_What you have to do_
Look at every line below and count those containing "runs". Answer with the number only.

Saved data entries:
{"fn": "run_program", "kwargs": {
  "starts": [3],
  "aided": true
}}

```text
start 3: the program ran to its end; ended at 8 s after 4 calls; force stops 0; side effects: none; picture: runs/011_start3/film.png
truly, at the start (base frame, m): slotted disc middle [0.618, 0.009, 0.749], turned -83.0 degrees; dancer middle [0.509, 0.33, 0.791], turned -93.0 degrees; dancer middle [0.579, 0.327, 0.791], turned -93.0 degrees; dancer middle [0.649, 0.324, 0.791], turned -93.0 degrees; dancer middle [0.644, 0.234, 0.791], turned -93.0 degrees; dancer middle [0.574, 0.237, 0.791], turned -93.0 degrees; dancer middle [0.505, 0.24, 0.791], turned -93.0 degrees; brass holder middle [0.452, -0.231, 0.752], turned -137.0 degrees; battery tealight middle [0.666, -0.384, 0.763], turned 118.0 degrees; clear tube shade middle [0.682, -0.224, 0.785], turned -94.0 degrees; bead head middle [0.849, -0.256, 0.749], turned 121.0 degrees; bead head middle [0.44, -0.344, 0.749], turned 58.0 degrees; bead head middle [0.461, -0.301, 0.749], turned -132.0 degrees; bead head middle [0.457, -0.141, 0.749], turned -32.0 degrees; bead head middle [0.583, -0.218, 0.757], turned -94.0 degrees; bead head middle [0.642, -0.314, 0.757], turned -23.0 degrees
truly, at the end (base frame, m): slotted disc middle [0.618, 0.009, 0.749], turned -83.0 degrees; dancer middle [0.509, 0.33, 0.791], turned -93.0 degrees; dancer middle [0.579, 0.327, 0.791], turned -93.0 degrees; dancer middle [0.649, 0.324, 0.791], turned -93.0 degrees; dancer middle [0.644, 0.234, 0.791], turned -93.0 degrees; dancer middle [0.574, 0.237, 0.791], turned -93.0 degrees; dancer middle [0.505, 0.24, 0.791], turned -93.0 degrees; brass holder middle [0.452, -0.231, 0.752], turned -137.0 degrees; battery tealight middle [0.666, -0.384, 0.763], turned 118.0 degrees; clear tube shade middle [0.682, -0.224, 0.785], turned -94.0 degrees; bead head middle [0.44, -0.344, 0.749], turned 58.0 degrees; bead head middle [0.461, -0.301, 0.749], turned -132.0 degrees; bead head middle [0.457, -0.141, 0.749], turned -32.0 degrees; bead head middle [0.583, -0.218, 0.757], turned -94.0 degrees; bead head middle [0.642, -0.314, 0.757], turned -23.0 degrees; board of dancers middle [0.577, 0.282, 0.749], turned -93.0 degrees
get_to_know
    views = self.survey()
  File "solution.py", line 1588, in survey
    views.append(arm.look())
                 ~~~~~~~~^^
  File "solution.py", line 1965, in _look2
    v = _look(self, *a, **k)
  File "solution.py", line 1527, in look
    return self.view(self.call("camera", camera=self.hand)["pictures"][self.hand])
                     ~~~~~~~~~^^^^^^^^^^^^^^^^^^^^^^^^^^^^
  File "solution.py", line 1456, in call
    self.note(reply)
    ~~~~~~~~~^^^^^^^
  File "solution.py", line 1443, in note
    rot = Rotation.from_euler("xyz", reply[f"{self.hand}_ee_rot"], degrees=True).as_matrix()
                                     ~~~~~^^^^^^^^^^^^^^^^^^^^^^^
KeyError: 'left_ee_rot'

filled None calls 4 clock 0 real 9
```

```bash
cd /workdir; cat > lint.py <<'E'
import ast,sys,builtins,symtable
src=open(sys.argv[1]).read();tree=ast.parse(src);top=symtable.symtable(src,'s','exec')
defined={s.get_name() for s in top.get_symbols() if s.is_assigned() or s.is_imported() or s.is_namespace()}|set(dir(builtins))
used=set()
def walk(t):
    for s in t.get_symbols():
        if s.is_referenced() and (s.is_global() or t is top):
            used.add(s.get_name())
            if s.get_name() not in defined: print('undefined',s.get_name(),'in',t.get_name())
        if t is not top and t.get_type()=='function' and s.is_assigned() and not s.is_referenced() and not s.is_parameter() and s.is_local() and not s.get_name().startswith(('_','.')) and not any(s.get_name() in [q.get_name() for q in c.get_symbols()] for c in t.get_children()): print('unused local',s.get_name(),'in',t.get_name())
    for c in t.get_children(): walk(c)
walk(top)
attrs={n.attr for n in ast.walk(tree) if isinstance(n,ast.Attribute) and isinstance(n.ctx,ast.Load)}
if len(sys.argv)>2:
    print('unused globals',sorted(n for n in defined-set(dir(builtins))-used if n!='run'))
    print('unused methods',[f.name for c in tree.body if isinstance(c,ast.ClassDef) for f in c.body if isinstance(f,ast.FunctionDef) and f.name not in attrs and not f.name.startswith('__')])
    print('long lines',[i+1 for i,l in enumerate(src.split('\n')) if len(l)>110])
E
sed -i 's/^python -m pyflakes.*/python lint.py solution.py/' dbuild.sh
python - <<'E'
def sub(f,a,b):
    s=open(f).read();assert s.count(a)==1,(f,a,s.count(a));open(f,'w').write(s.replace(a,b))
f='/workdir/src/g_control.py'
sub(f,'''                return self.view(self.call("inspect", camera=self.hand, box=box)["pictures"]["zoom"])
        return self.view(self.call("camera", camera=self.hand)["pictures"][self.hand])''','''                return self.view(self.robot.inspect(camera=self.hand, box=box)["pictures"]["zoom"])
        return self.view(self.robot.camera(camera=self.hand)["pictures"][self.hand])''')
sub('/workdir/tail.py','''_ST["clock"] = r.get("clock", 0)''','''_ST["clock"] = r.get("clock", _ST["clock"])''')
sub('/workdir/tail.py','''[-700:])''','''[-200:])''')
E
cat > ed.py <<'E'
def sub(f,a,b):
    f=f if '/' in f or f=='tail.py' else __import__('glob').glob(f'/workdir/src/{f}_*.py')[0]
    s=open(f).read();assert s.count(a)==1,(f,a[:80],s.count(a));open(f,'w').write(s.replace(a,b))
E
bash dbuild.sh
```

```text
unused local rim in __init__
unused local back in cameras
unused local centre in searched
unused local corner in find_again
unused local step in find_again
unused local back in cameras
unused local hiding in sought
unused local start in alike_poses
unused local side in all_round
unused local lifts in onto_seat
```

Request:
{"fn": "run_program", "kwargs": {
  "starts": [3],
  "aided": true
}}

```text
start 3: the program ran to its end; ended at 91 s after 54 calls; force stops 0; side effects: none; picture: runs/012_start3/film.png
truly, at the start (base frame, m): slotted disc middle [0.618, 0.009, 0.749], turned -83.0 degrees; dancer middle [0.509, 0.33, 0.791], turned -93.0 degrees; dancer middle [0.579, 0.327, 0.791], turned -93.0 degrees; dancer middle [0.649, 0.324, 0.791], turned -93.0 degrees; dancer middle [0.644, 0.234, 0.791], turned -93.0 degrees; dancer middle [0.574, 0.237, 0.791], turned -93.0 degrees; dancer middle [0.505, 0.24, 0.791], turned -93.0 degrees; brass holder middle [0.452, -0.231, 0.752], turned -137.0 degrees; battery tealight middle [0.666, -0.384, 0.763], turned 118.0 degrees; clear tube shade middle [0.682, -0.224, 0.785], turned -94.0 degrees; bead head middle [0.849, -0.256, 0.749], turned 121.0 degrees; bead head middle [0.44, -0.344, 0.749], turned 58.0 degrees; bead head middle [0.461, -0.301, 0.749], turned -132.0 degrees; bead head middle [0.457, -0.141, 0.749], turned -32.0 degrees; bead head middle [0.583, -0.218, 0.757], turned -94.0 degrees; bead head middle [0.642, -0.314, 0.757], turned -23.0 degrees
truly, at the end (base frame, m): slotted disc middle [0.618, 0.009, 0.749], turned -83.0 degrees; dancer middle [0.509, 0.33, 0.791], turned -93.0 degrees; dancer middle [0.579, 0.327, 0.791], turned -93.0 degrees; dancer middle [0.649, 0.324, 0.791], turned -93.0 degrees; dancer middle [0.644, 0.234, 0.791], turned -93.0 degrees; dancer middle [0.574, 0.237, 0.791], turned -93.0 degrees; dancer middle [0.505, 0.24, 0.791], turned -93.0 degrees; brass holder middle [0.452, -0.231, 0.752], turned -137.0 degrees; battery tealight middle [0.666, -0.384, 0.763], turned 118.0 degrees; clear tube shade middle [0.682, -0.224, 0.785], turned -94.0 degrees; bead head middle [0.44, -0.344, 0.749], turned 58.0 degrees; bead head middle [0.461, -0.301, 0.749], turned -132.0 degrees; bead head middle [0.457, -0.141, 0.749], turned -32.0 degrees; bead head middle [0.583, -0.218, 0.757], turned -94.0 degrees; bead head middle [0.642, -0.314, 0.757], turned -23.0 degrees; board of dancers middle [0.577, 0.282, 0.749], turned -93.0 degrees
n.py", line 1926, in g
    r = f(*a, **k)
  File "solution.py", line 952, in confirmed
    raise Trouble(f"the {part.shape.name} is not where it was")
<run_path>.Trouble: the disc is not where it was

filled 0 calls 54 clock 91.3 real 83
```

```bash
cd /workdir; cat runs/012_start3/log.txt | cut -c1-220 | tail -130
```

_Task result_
3